In other words, people can be proud of their Xhosa, Jewish or Indian heritage, as long as it does not violate the rights of others.
I often claim, obviously facetiously, that I am baca.
This is a nod to the woman who taught me isiXhosa when I was a child.
I also claim to be baca because I have so much respect for Oliver Tambo and have a deep affinity for the Eastern Cape. It is obvious that I am not baca.
This brings me to the conversation we had in the mid‘80s, the issue of culture and, especially, of cultural appropriation.
During that early conversation one or two friends spoke with some pride of their Jewish heritage, another of her Zulu heritage and another of her Xhosa heritage.
One person was proud of his grandmother’s role in the Liverpool workers’ strike in 1911.
He was proud of his Scouser heritage.
As a coloured – and having abandoned racial, ethnic or religious identity – I had no acquired and handed-down “heritage” to speak of.
Parenthetically, I remember, now, an incident in 2012, while standing in line at an ATM in Pretoria, a young man was surprised that I was not white.
“You are not white, you are not black, you are just nothing,” he said.
In 2014, another fellow said coloured people were “confused” as some of them looked white and others looked African.
It is all a rather sad state of affairs.
What, then, is my cultural heritage?
Well, this is for another discussion.
For now, let me ask who owns a particular culture and what is this thing called cultural appropriation?
Culture is whatever people want it to be.
Culture does not run in blood, nor is it in anyone’s DNA.
Culture is learnt, and spread by individuals, families and communities, and then presented as things that separate us from each other, that define us and make us “different”.
Culture is also not “owned” by anyone.
Sure, there are senses of origins or belonging, but culture is, by nature, not fixed.
It changes over time and place.
Traditions associated with cultures are often imported and sometimes even invented.
One of the trends that have emerged with the rise of ethnonationalism and types of fascism around the world has been the bizarre concept of cultural appropriation as some kind of cardinal sin.
A person who is not Xhosa or Jewish or Irish or indigenous American cannot wear the traditional clothing, perform the dances or even tie their hair the way that Xhosa, Jewish, Irish or indigenous Americans do.
It is all rather retrogressive.
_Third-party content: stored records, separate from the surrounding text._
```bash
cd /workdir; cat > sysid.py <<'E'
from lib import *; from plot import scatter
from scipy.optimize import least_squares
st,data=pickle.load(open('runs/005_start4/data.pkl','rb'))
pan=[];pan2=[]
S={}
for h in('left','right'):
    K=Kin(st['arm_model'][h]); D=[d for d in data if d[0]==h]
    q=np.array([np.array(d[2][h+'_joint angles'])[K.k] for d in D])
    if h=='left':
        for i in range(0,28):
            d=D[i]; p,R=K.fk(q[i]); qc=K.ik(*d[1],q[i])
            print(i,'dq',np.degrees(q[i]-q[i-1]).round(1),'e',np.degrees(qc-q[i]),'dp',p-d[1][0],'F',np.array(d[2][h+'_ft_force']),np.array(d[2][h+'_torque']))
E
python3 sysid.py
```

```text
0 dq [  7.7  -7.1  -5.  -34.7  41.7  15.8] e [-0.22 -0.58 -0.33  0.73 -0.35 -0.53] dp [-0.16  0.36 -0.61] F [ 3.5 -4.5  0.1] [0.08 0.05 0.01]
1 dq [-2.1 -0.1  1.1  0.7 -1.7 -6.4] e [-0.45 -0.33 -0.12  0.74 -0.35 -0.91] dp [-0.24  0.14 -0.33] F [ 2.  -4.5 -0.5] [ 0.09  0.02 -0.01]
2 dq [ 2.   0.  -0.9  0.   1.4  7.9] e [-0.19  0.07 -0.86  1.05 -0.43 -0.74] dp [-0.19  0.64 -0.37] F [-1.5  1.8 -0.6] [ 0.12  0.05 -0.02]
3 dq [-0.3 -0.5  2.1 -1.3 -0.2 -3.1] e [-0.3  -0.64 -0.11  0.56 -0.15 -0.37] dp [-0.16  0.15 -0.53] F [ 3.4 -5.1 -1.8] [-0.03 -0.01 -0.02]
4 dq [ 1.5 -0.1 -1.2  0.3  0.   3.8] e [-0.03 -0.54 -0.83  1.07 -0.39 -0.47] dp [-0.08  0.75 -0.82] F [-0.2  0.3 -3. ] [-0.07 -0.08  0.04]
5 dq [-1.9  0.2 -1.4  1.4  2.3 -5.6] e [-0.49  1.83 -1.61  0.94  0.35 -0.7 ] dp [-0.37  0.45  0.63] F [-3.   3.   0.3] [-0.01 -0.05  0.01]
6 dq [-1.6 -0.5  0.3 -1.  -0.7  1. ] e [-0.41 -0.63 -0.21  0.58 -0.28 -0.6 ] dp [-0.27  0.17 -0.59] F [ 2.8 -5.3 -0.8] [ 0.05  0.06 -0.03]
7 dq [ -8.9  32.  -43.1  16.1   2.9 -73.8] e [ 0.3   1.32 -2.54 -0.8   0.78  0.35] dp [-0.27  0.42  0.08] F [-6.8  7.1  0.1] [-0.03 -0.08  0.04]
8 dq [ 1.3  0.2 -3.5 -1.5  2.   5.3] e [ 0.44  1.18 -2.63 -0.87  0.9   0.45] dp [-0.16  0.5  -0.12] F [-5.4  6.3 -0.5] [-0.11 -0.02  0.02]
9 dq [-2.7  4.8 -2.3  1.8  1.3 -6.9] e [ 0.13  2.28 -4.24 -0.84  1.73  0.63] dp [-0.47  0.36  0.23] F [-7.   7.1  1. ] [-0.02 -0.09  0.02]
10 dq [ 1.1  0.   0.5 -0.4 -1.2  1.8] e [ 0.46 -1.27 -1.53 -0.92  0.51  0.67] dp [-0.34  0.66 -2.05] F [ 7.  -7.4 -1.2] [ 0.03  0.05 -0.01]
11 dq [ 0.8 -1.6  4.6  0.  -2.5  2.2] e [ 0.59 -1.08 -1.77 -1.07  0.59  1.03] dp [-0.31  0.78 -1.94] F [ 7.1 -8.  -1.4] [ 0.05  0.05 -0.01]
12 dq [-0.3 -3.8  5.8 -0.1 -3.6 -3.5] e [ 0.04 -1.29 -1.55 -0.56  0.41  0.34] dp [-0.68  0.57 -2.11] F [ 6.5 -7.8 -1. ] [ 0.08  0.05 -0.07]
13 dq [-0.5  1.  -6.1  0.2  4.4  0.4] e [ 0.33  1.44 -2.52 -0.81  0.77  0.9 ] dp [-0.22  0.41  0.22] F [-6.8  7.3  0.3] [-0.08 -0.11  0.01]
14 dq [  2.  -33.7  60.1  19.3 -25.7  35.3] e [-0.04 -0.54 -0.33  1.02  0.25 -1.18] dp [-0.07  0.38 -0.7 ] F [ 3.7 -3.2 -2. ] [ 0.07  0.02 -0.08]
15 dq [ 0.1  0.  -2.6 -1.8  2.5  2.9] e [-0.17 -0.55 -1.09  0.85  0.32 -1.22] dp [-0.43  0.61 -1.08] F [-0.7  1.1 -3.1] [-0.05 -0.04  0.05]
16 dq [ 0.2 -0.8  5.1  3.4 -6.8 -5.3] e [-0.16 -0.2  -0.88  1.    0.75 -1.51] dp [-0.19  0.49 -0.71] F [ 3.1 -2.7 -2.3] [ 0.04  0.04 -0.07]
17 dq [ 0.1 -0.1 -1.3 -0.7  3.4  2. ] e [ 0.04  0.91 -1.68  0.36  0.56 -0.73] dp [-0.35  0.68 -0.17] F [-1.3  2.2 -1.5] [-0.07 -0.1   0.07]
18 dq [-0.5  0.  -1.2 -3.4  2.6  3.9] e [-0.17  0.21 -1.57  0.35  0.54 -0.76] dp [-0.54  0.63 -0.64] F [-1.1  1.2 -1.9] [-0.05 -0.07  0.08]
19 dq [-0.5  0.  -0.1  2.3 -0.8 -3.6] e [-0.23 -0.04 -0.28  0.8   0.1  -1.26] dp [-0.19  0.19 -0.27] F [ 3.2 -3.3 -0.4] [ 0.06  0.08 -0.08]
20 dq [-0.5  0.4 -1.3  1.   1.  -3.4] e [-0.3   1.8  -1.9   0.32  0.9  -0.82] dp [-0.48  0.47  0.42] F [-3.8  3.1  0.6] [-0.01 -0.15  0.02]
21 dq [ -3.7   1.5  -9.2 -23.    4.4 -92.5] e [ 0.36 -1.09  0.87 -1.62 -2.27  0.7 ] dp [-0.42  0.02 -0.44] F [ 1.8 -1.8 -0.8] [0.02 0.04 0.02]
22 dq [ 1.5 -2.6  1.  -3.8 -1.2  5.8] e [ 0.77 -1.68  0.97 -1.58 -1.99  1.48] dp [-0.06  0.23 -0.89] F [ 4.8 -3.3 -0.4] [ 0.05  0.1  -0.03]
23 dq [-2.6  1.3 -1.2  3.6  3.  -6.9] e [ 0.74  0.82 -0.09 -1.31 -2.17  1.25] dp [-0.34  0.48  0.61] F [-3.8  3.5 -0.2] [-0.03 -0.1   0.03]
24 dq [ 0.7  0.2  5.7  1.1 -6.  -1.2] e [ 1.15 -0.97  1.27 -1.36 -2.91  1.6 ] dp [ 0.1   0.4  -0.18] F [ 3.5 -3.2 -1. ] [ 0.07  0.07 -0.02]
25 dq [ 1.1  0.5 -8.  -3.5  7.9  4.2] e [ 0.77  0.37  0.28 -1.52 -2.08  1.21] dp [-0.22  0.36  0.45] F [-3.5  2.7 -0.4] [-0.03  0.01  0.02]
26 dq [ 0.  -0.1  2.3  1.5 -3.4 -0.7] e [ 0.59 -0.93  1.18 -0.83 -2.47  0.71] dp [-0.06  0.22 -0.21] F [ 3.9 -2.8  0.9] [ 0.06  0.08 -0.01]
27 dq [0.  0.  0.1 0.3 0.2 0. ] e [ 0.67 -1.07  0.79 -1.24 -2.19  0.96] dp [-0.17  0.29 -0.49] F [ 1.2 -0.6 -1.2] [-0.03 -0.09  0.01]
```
It reduces each one of us to a cultural stereotype, and prevents cultural exchange and appreciation.
This ossification feeds into offensive policies of supremacy and exclusion.
We know that there was a time when a black person could not marry a white person.
We know, also, that there are people who would imagine their own culture – whether it is Afrikaner, Jewish, Zulu or Pakistani – should not be “diluted”.
Today, 30 years after so many of us believed in a nonracial future, we are faced with a belief that people should marry or reproduce only “among their own”, and we are all, once again, coloured, Indian, black and white.
The liberals, as is their wont, will tell us we should just “accept our diversity” and the ethno-nationalists will tell us we should preserve our own culture (and not mix).
It’s all rather tedious, but no less ominous.